DVD Review: Sons of Anarchy: Season 3 on Fox Home Entertainment

Sons of Anarchy’s third season puts one of FX’s most unsung dramas back on track.

Sons of Anarchy: Season 3It’s taken a while for Sons of Anarchy creator and overseer Kurt Sutter to get the show back on track. Its third season starts with the shocking and ultimately contrived death of a regular cast member; for Sutter, character motivation is secondary in importance to getting a rise out of his audience. Though he’s done an otherwise commendable job of turning his biker-gang protags into flesh-and-blood characters, he often runs Sons of Anarchy the way a carnival barker might. Sutter’s motorcycle-riding barbarian thugs are pretty much what they look like, though they are noticeably more calculating and/or considerate than they initially seem. These bikers do in fact puff out their chests while considering how to chauvinistically protect their women and/or families. The Sons of Anarchy are sideshow attractions that only look human after you’ve spent enough time watching them vigorously screw both their allies and their girlfriends.

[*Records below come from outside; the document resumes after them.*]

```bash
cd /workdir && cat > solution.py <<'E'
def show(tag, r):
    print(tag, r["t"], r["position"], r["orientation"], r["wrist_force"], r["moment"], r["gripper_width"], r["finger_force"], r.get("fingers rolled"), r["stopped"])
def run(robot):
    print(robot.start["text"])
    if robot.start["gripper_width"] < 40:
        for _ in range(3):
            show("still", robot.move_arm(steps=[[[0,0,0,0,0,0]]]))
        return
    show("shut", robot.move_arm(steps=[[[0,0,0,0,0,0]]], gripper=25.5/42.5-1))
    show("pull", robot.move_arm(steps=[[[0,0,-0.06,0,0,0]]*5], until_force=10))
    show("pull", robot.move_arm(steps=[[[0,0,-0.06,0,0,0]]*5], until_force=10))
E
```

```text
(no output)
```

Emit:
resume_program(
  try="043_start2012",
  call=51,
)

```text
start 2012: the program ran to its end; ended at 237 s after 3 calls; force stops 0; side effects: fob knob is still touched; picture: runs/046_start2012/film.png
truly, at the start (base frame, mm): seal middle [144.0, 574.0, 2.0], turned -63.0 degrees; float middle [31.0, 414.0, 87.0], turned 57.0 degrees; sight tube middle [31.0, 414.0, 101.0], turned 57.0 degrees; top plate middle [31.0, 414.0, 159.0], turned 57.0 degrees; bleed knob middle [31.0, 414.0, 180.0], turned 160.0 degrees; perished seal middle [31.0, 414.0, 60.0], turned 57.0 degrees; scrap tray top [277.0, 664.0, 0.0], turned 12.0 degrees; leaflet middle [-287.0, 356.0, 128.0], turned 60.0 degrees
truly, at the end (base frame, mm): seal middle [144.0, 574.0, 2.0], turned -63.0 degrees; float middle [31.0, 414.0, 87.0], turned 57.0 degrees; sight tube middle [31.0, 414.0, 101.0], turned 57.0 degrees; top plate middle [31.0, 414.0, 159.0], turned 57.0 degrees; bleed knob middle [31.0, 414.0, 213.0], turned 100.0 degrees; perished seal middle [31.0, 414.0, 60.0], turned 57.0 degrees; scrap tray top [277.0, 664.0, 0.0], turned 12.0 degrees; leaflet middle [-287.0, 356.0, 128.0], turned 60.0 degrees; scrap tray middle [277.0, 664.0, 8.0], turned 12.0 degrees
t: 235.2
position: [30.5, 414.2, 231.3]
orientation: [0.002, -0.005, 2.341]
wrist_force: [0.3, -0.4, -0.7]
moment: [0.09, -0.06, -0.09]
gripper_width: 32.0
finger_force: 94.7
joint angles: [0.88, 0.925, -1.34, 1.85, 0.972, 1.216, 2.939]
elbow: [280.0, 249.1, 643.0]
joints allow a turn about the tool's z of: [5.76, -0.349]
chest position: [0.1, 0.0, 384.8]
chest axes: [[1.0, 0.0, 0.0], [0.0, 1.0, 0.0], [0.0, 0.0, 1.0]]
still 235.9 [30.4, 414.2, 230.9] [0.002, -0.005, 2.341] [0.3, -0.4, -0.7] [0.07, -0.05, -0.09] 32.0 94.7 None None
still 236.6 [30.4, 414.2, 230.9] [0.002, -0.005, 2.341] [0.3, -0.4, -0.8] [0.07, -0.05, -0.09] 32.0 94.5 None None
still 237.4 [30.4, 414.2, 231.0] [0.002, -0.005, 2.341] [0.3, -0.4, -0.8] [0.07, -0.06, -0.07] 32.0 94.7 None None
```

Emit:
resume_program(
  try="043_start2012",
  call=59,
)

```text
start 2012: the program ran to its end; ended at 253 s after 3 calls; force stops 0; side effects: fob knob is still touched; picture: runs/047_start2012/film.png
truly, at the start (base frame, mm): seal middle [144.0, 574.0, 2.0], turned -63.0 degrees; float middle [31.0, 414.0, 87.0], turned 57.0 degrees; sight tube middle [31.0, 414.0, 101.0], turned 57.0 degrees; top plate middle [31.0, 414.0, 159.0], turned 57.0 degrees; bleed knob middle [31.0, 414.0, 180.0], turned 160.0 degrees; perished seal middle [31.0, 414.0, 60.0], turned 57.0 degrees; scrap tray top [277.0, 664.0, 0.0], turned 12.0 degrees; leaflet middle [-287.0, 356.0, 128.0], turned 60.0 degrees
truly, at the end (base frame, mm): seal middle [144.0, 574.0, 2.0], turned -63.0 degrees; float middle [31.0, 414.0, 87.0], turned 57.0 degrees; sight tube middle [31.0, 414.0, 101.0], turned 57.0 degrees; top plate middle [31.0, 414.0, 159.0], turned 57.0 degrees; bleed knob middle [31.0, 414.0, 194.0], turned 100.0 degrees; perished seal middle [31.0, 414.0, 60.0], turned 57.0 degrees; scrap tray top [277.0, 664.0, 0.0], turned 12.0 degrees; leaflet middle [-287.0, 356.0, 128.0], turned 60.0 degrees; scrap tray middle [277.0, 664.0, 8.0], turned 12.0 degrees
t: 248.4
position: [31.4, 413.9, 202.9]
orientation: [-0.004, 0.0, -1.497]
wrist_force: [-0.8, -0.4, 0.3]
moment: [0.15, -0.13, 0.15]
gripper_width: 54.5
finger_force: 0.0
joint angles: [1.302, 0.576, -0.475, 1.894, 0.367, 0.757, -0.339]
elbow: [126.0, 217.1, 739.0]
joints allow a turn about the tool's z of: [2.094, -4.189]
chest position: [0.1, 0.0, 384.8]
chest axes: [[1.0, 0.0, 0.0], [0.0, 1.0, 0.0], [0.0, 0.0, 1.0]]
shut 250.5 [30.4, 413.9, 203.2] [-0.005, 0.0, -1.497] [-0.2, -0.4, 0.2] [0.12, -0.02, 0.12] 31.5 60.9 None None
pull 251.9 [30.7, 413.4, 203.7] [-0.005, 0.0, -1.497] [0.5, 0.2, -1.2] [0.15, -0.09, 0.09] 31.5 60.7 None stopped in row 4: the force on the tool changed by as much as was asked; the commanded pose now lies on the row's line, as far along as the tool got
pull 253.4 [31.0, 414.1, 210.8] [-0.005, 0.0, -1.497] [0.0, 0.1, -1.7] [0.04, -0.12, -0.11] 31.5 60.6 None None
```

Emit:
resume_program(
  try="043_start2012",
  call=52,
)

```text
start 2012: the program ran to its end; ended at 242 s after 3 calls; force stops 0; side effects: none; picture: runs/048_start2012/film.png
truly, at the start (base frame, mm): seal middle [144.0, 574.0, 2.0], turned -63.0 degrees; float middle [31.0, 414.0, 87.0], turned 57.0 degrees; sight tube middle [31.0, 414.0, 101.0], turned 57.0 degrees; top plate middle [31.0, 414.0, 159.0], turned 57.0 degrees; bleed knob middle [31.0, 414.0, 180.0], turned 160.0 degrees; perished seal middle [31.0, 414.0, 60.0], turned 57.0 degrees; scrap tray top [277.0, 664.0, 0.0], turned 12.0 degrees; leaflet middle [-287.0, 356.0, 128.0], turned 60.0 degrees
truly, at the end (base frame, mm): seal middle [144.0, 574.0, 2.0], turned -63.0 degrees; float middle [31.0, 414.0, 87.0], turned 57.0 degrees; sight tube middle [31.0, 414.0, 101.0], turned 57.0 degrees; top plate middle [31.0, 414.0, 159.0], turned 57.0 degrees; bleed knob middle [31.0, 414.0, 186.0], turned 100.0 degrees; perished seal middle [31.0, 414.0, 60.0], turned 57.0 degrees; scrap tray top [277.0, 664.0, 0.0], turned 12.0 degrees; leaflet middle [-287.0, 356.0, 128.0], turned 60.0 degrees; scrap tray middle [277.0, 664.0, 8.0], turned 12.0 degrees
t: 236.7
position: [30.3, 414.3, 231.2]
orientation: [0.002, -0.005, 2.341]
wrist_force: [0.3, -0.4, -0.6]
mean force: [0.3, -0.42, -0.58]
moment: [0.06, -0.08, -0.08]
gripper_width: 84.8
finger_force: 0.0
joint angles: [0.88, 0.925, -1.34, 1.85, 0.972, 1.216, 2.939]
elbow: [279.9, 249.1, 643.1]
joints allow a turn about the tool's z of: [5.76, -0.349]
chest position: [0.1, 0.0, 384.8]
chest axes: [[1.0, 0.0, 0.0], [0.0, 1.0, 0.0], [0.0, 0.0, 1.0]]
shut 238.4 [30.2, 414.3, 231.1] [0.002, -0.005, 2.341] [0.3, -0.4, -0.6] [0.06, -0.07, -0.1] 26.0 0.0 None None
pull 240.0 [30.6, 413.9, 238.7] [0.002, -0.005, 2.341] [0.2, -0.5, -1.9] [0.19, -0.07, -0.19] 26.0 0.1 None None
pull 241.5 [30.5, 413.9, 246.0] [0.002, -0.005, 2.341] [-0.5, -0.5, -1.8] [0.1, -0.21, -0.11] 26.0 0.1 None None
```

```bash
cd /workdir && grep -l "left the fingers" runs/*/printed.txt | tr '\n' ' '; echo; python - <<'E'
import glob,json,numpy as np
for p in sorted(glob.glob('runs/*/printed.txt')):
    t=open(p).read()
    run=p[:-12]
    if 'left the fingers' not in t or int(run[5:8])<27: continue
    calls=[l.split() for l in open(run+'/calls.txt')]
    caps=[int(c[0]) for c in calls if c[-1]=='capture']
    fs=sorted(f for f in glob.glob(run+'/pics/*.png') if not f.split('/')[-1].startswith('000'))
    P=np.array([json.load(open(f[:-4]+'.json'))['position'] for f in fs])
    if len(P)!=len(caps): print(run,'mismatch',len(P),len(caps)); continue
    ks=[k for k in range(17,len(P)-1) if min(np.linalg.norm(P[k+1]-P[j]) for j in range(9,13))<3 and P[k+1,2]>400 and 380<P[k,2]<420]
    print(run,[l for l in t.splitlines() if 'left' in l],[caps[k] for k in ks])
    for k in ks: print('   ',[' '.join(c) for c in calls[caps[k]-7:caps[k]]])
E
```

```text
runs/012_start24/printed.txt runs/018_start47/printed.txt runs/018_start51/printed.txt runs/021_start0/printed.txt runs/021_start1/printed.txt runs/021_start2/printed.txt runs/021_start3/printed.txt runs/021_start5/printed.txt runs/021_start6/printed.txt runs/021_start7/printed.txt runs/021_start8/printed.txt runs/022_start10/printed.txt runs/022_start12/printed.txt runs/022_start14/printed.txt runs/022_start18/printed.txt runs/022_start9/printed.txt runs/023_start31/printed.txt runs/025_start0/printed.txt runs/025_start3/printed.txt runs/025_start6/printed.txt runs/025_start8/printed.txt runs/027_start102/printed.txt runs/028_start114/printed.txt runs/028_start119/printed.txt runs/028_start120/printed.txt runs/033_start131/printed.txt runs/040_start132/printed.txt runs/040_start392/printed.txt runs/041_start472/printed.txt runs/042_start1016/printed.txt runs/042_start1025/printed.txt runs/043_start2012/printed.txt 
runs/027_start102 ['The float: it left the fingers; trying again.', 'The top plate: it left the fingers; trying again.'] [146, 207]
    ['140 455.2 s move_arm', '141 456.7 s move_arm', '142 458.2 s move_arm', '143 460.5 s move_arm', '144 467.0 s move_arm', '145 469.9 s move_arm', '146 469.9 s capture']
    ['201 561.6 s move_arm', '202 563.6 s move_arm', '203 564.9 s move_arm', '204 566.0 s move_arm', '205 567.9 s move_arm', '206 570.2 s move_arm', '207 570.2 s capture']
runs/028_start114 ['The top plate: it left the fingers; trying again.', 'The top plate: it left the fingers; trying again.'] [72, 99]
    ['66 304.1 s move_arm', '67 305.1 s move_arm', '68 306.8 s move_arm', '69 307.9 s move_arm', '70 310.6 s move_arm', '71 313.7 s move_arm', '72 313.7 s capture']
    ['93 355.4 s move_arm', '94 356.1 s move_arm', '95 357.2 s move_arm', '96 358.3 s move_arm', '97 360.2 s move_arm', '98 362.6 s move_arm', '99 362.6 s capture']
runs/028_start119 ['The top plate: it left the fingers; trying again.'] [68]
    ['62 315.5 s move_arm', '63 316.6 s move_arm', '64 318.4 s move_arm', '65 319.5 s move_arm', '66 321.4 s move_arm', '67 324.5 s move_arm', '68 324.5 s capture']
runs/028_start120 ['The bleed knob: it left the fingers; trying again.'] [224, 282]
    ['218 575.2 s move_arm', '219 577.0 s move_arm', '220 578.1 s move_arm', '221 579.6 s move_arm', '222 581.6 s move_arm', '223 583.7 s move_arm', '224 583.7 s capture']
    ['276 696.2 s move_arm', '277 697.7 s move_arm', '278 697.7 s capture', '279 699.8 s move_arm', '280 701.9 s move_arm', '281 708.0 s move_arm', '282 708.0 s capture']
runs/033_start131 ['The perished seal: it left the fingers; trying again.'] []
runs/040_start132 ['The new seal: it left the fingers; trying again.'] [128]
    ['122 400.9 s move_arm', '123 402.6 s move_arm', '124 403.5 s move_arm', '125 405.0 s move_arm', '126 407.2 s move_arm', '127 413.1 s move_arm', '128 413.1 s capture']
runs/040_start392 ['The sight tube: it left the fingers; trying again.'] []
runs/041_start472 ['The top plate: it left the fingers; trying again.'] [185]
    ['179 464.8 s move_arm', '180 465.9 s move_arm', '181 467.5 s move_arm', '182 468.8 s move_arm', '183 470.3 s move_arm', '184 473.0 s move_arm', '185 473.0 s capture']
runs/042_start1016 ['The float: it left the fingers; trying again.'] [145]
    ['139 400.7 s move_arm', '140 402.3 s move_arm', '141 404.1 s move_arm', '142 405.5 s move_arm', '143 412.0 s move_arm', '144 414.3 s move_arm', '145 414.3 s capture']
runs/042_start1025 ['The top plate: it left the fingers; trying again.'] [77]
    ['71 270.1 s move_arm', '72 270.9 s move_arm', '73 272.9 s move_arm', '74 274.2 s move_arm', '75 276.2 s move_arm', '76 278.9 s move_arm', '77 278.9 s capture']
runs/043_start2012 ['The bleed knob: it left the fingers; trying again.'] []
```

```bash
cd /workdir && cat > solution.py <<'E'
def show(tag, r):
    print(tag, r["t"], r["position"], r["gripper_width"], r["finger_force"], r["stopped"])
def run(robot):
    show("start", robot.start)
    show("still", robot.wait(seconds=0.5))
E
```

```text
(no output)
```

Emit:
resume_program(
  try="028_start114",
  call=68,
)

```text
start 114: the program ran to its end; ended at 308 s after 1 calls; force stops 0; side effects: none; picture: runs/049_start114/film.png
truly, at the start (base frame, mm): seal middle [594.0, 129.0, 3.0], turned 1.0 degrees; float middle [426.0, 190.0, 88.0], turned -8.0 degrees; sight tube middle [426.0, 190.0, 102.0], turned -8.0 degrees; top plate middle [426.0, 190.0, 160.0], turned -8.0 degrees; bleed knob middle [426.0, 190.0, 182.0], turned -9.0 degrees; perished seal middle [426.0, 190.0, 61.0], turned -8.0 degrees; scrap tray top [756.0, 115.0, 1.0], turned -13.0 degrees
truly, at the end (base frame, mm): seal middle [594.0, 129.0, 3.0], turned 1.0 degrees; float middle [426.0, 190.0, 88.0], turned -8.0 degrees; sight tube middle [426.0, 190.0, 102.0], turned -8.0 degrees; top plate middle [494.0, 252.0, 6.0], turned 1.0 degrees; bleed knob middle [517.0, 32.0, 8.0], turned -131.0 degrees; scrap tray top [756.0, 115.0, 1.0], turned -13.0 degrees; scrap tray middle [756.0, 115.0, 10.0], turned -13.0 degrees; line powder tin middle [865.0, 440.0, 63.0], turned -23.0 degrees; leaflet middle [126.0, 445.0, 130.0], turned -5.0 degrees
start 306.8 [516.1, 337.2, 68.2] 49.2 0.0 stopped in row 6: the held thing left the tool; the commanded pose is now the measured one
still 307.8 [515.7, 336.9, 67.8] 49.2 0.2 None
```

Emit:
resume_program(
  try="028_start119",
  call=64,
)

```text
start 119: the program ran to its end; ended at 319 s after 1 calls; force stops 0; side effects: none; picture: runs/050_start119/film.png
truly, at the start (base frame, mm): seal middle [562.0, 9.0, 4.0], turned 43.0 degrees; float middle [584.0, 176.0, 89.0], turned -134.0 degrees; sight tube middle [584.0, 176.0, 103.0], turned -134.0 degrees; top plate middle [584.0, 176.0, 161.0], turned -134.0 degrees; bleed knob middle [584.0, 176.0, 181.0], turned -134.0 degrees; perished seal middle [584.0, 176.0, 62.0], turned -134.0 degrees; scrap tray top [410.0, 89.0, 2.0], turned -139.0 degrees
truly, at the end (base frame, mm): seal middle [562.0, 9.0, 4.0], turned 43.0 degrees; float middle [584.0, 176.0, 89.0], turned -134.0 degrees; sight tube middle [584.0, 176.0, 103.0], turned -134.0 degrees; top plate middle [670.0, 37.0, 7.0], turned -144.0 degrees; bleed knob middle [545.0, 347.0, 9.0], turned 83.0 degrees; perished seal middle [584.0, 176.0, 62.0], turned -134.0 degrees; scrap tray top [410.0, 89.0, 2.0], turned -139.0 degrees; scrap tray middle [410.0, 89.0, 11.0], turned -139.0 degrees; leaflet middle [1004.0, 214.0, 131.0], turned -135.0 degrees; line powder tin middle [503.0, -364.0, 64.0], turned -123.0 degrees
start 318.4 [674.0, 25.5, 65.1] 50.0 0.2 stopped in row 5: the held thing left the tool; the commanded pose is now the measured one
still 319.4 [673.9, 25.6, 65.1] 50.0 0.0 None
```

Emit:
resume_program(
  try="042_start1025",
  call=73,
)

Season three operates with that staid understanding of the Sons while finally realigning the show’s focus back to season one’s central question: Is this the life that lead protagonist Jackson “Jax” Teller (Charlie Hunnam) wants? Jax spends all of season one poring over his dead father’s journal entries, considering whether the Sons of Anarchy are now what his father originally wanted them to be and finds that they aren’t. The first season ended with the understanding that Jax was getting ready to wrest control of the gang away from his stepfather, Clay Morrow (Ron Perlman), a close friend of Jax’s now-dead father and the man currently boffing Jax’s mom, Gemma (Katey Sagal). Jax’s need to question Clay’s authority was forgotten in season two and has only been remembered in season three.

Hunnam’s ripped pretty-boy biker only reclaims his role as the thinking man’s Neanderthal on the show after his baby boy Abel is kidnapped. Since family means a lot to the Sons, it makes sense that this abduction makes Jax go from a nigh-catatonic state to a towering rage in a matter of moments during season three’s premiere. According to other concerned members of the club, Jax needs to do something to get his mind right again. Pummeling members of the Mayans, a sometimes-rival and sometimes-friendly biker gang, is apparently that something. The dark place that Jax goes to at the beginning of season three is maddeningly treated like a therapeutic necessary evil. He cheats on Tara (Maggie Siff), but that’s okay because both Tara and the Sons innately understand that Jax is just mindlessly lashing out at the people he loves. There are no repercussions for his whiplash-inducing infidelity because Jax is just an alpha male doing what an alpha male does best: thinking with his dick.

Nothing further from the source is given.